Schematic of the fabrication process for both the planar and vertical ANA devices. In brief, for the planar ANA device (a), the shallow and deep regions of the ANA are defined and etched into a Si wafer using photolithography and RIE. KOH etching is performed to etch through the wafer for creating buffer access holes (not shown). A thick thermal oxide layer is grown to provide an electrical isolation between the conductive Si substrate and buffer solution. Finally, the ANA device is sealed by bonding a Pyrex wafer on the front surface of the silicon wafer. For the vertical ANA device (b), the narrow and wide regions of the ANA are defined and etched into a Si wafer using photolithography, DRIE, and wet anisotropic KOH etching. Then a thermal oxide layer is grown to further decrease the nanofilter gap size to a desired value. Finally, a uniform PECVD oxide layer is deposited to seal the ANA structure.
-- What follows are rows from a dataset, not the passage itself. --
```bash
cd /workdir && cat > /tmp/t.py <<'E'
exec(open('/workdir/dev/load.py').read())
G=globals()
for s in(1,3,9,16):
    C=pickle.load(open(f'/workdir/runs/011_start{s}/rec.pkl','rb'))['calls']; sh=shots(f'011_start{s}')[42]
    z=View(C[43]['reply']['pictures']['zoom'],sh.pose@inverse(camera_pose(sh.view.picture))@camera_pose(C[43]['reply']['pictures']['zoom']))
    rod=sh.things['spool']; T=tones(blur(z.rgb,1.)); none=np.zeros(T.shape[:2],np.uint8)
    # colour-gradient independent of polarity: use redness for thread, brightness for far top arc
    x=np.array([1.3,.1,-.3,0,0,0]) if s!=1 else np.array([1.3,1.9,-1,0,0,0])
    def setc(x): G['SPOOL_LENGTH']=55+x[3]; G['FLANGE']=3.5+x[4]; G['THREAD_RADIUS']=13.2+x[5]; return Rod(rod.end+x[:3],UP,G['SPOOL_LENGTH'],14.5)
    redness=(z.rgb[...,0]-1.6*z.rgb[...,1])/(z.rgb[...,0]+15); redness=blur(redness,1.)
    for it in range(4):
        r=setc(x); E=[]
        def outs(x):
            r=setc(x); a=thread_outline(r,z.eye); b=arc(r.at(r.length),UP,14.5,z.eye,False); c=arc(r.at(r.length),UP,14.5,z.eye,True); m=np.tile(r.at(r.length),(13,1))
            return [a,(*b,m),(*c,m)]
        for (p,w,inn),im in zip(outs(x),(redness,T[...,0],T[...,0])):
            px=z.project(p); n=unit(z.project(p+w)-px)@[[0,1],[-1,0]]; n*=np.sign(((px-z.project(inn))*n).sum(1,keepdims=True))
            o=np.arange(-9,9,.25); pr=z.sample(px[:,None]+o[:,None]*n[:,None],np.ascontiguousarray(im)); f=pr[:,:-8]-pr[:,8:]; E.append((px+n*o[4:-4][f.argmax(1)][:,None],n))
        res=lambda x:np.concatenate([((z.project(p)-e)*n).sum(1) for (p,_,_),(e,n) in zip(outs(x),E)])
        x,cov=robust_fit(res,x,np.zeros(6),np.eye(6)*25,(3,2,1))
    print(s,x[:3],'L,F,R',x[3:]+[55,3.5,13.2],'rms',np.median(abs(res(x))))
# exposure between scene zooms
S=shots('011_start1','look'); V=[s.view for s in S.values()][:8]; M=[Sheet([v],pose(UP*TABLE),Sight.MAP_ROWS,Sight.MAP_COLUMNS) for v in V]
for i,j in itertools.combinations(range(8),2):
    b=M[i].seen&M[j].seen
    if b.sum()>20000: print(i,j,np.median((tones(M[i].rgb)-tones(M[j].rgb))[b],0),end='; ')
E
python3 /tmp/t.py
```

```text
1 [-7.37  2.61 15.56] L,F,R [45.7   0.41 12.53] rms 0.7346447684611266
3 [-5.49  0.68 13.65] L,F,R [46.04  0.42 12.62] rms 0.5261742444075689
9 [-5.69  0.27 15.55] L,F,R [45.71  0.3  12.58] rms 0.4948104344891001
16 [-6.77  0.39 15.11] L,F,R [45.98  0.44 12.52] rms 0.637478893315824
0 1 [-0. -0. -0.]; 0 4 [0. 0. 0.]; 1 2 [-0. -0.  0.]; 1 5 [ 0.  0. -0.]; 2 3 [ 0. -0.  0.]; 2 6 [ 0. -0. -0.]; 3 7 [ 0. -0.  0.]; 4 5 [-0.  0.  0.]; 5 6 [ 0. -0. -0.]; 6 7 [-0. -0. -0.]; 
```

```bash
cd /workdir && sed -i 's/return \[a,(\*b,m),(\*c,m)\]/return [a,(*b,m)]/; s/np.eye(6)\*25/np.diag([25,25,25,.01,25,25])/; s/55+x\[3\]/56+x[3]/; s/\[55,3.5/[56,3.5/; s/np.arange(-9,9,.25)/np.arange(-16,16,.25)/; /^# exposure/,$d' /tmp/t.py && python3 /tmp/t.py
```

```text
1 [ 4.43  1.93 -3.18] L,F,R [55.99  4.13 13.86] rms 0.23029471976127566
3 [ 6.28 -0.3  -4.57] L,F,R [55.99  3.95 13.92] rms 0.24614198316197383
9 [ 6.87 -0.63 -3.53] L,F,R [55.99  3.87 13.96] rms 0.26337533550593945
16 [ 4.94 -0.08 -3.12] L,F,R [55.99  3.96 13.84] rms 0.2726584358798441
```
In the Experimental Design section, we first discuss the different separation mechanisms applicable for the ANA to separate biomolecules covering different size ranges and based on different molecular properties, and then we describe in detail the design guidelines of the ANA structure and the different microfabrication techniques involved in the ANA fabrication. Finally we describe the implementations of the ANA to separate different biomolecules such as DNA and proteins. In the Procedure section, a step by step description of the fabrication process is provided, followed by a troubleshooting table with information on how to troubleshoot the most likely problems encountered with the protocol. In the Anticipated Results section, we briefly describe the likely outcome of using the ANA to separate biomolecules for different applications.

EXPERIMENTAL DESIGN

SIEVING MECHANISMS IN ANA

Three different separation mechanisms (i.e., Ogston sieving, entropic trapping, and electrostatic sieving) have been applied in the ANA to separate biomolecules covering different size ranges and based on different molecular properties (see Ref. [10] for a detailed discussion of these separation mechanisms). For both Ogston sieving and entropic trapping, bioseparation should be conducted at high ionic strength where the Debye length becomes negligible compared to the nanofilter constriction size. Ogston sieving is effective for biomolecules with diameters smaller than the nanofilter constriction. Smaller molecules have a higher tendency to jump across the nanofilter and therefore assume a larger stream deflection angle in the ANA. In entropic trapping, diameters of biomolecules are greater than the nanofilter constriction size, and passage requires the molecules to deform to sneak through the nanofilter constriction. Since longer molecules have a greater probability to jump across the nanofilter constriction, they will assume a greater deflection angle in the ANA. For low ionic strength solutions where the Debye length becomes comparable to the nanofilter constriction size, electrostatic interactions (either repulsive or attractive) between charged biomolecules and charged nanofilter walls become prominent and start to dictate jump dynamics across the nanofilter. Therefore, similar sized biomolecules bearing different net charges are energetically favored to different degrees for passage through the nanofilter, resulting in efficient separation in the ANA. In practice, Ogston sieving and entropic trapping are most suitable for size separation of linear flexible biomolecules such as DNA and denatured proteins, while electrostatic sieving is most suitable for separation of native biomolecules such as globular proteins by both size and charge¹⁹. In addition, electrostatic sieving under the low ionic strength buffer can result in markedly increased size selectivity and therefore higher separation resolution for negatively charged biomolecules in the ANA³⁵. This enhancement in size selectivity is likely due to an effective decrease in the nanofilter constriction size caused by electrostatic repulsion between negatively charged biomolecules and like-charged nanofilter walls.

DESIGN OF ANA STRUCTURE

The design of the ANA consists of a two-dimensional periodic nanofilter array. Nanofilters with a constriction size between 10–100 nm are arranged in rows and are separated by deep channels (Fig. 2). When injected into the ANA, the biomolecule stream is fractionated into different streams that are collected at intervals along the ANA opposite edge. Microfluidic channels are designed to surround the ANA, and they connect the ANA to fluid reservoirs where voltages are applied. The microfluidic channels provide sample loading and collection ports, and they also serve as electric-current injectors to generate uniform electric fields over the entire ANA structure (for more discussion, please refer to Ref. [15, 36]).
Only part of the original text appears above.